2 tablespoons vegetable oil
2 cups mixed raw cashews, pine nuts and shelled pistachios*
2 teaspoons cumin seeds or
1 teaspoon ground cumin
1 teaspoon coarse kosher salt
1/2 teaspoon cayenne pepper
1/4 teaspoon freshly ground black pepper
Have ready a rimmed baking sheet lined with paper towels.
In a large, heavy-bottomed skillet over medium-high heat, heat the oil. Add the nuts, stirring constantly until they turn reddish-brown, 2 to 3 minutes. Add the cumin and cook until the nuts turn brown, about 30 seconds.
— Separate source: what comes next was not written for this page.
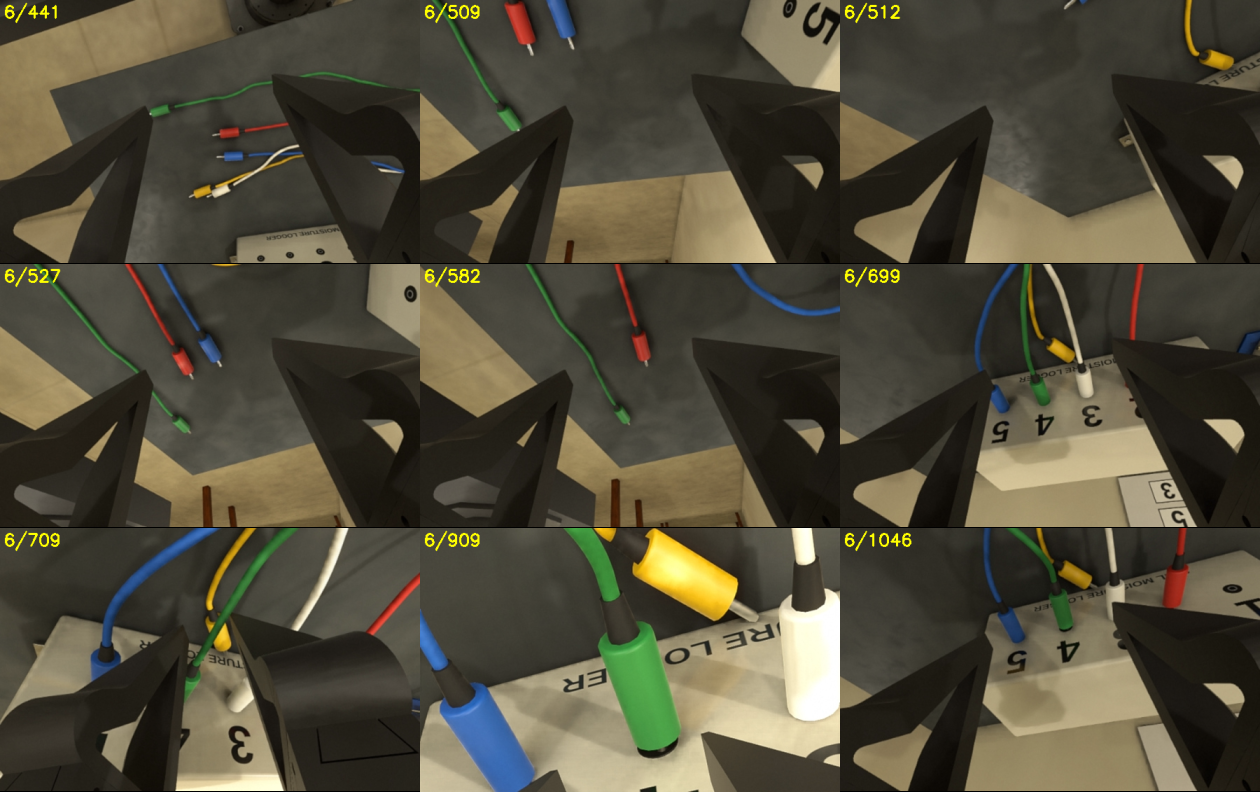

Using a slotted spoon, transfer the nuts to the paper towels to drain. Sprinkle with the salt, cayenne and black pepper. Set aside to cool for 1 hour before storing.
*NOTE: Raw cashews and pistachios are available at Trader Joe's.
Per 1/4-cup serving: 206 calories, 6 g protein, 7 g carbohydrates, 19 g fat, 0 mg cholesterol, 3 g saturated fat, 416 mg sodium, 2 g dietary fiber
Recipe tested by Bonnie S. Benwick; e-mail questions to email@example.com
To make this all-purpose recipe, combine 1 cup sour cream, 1/4 cup mayonnaise, 1 clove minced garlic, 1 tablespoon chopped chives, a dash of Worcestershire sauce and salt and pepper to taste in a medium bowl. Cover and refrigerate until ready to serve.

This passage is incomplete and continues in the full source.